Now,let us apply this to our situation. We may fix local coordinates $\varphi _i:U_i\cong\varphi_{i}(U_i)\subset\mathbb C^n$,such that $\varphi_{i}(U_i\cap V)= \left\{\ (z_1,...,z_n)\in\varphi_i(U_i)\, |\,z_n=0 \right\}$.Since $V$ is defined by $f_i$ on $U_i$,we get $f_i=\varphi_i^{n}$.

Also,it is easy to verify that the transition maps $\varphi_{ij}:\varphi_j(U_i\cap U_j)\cong\varphi_i(U_i\cap\ U_j)$ have the above property!

So,on $V\cap\ U_i\cap\ U_j$,$$df_i(x)=d(\varphi_{ij}\circ\varphi_j)^n(x)=\frac {\partial\varphi_{ij}^{n}} {\partial z_n}dz_n\circ \varphi_j(x)=h(z_1,...,z_{n-1},0)dz_n\circ \varphi_j(x)$$ is a section of $\mathcal N_V^*$, we have $f_i/f_j=f _{ij}$,so $df_i=f_{ij}df_j+f_{j}df_{ij}=f_{ij}df_j$.Using cocycle condition,we can solve this problem.

Answer 4

Here is yet another way to look at this.

Since $df_i = f_{ij} df_j$ on $V\cap U_i\cap U_j$, we have that $f_i^{-1} df_i = f_j^{-1} df_j$ on $V\cap U_i\cap U_j$. This equality allows us to build a global meromorphic section of $N_V^*$, say $s: V\to \mathcal{M}\otimes_{\mathcal{O}} N_V^*$ with $s|_{V\cap U_i}=f_i^{-1}df_i$.

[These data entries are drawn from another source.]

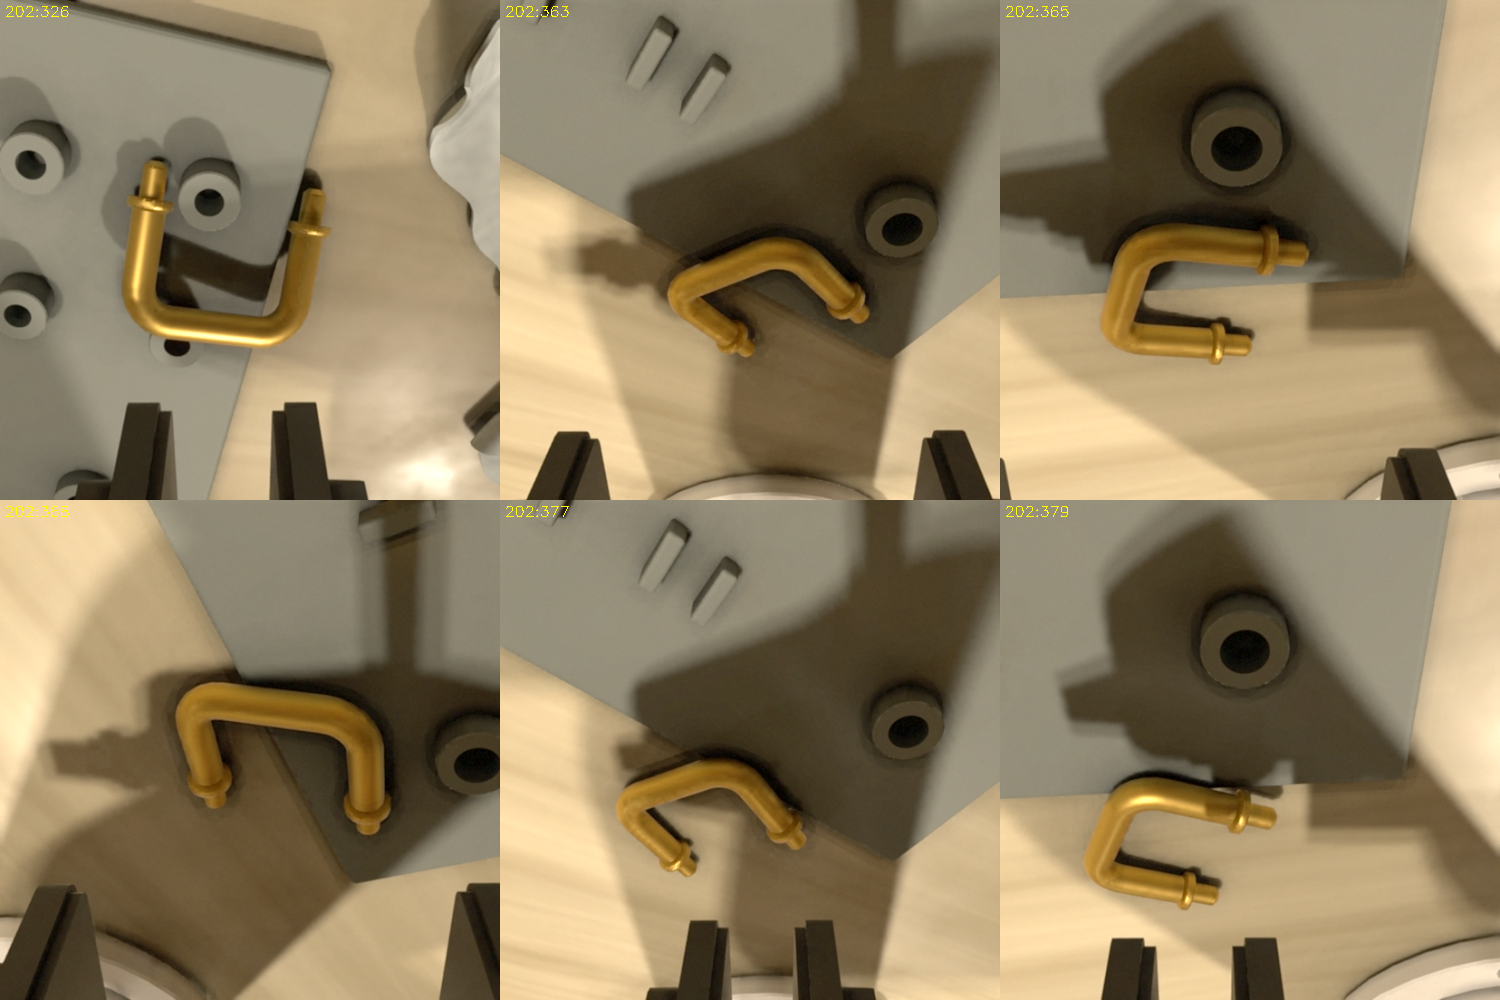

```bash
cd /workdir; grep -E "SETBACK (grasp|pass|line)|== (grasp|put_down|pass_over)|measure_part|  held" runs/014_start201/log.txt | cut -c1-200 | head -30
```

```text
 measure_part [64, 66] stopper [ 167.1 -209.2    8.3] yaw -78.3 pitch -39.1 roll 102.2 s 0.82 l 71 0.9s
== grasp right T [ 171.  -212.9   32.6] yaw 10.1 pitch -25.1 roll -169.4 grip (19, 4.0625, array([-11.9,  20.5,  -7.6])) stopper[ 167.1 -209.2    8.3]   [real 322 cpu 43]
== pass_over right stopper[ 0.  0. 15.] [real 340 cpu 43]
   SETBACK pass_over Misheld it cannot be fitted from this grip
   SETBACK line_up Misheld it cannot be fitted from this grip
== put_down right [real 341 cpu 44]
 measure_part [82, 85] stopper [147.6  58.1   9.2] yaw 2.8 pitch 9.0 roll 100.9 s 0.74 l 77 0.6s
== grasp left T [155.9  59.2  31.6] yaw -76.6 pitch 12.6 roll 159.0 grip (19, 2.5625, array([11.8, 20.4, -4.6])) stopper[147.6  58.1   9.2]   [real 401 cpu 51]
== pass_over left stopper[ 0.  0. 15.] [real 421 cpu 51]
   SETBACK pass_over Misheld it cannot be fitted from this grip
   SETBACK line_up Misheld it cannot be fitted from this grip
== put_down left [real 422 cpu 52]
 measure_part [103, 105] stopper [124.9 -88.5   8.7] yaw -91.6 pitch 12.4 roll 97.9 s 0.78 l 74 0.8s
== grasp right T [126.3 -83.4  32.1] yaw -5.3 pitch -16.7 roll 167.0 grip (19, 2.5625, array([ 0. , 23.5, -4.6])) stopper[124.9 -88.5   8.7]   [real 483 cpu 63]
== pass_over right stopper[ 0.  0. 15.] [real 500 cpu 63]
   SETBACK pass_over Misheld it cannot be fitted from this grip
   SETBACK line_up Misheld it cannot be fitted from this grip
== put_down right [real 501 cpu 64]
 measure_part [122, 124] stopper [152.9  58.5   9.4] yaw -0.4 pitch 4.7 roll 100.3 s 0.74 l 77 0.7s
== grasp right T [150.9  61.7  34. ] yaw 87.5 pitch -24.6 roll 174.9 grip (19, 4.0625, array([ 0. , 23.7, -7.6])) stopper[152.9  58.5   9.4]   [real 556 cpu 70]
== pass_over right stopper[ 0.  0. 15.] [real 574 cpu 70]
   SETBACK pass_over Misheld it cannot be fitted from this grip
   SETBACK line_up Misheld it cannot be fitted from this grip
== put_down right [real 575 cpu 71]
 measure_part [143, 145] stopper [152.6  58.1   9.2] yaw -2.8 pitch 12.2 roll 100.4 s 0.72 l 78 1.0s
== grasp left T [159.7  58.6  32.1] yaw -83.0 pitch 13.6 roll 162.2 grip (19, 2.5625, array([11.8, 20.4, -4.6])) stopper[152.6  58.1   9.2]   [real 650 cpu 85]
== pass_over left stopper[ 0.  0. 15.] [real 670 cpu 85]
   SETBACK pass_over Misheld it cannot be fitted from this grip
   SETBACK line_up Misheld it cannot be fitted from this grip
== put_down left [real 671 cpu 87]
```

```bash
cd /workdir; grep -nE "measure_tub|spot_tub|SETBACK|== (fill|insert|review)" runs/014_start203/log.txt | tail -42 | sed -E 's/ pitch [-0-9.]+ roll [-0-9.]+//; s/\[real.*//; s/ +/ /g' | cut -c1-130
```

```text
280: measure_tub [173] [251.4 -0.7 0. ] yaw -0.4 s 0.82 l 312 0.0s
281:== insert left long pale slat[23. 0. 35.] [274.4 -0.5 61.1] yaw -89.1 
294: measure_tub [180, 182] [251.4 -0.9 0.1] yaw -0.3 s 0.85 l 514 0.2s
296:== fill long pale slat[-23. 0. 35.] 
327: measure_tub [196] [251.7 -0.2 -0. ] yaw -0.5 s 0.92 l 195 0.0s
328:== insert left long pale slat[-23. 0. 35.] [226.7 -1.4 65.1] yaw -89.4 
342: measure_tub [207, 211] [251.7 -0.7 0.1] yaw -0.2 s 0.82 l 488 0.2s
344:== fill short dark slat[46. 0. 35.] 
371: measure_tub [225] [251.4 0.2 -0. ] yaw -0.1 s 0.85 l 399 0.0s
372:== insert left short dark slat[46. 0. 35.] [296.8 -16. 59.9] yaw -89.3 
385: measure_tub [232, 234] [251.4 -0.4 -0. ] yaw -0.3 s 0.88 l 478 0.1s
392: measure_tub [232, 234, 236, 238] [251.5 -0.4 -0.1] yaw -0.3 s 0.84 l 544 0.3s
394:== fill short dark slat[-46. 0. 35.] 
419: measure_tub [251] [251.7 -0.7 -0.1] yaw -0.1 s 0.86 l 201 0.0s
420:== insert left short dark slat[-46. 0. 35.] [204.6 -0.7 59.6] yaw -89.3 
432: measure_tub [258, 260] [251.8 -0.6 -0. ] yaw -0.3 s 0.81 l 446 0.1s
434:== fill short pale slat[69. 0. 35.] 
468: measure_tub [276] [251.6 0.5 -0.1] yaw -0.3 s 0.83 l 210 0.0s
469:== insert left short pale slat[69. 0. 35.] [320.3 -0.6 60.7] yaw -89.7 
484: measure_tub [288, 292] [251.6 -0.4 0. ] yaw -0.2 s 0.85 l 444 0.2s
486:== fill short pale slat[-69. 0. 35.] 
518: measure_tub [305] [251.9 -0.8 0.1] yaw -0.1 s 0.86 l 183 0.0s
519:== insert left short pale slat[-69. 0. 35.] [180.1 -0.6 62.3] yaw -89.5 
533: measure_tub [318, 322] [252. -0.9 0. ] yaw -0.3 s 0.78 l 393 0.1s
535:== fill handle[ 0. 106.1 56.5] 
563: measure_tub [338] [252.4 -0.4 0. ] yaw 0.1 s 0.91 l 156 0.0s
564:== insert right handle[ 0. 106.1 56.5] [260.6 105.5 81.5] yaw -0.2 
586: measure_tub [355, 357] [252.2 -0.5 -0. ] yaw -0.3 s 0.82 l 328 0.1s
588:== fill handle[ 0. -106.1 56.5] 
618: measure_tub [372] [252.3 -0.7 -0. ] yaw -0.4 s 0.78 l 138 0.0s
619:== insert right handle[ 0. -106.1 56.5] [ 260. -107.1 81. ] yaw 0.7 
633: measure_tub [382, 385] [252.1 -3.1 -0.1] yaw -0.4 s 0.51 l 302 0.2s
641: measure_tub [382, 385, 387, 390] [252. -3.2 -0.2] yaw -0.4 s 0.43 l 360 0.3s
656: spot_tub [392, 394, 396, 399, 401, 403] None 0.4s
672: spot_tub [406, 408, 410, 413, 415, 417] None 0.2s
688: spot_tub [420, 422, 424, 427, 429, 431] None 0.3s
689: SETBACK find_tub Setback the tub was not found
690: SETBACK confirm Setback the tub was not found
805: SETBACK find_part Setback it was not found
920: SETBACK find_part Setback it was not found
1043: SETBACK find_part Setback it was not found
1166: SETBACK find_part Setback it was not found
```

Now, the defining functions $\{f_i,U_i\}$ of $V$ are holomorphic and trivially respect the cocycle condition $f_i=f_{ij}f_j$ on $U_i\cap U_j$ so they induce a global section of $[V]$ in $M$. Call it $f : M\to [V]$. Note that $f|_V$ is a global section of $[V]|_V$. Also, recall that the way the section is induced is by composing each $f_i$ with the inverse of the trivialization on $U_i$, say $\phi_i^{-1}$, so that $f|_{U_i} = \phi_i^{-1} f_i$

We combine the sections $s$ and $f|_V$ into a meromorphic section of $N_V^* \otimes [V]|_V$ by tensoring : $s\otimes_{\mathcal{O}}f|_V$. The claim is that the section is holomorphic and non-vanishing. This should be clear as on each patch $U_i$, we have $s\otimes_{\mathcal{O}}f|_V = f_i^{-1}df_i \otimes_{\mathcal{O}} \phi^{-1}_if_i = df_i\otimes_\mathcal{O} \phi_{i}^{-1}$ (Since $f_i$ is holomorphic and $\phi_i$ is $\mathbb{C}$-linear on each fiber). Finally, $\phi_i^{-1}$ is non-vanishing (since it's invertible) and holomorphic.

So we have found a global section of $N_V^* \otimes [V]|_V$ that is both holomorphic and non-vanishing, implying that it must be the trivial bundle.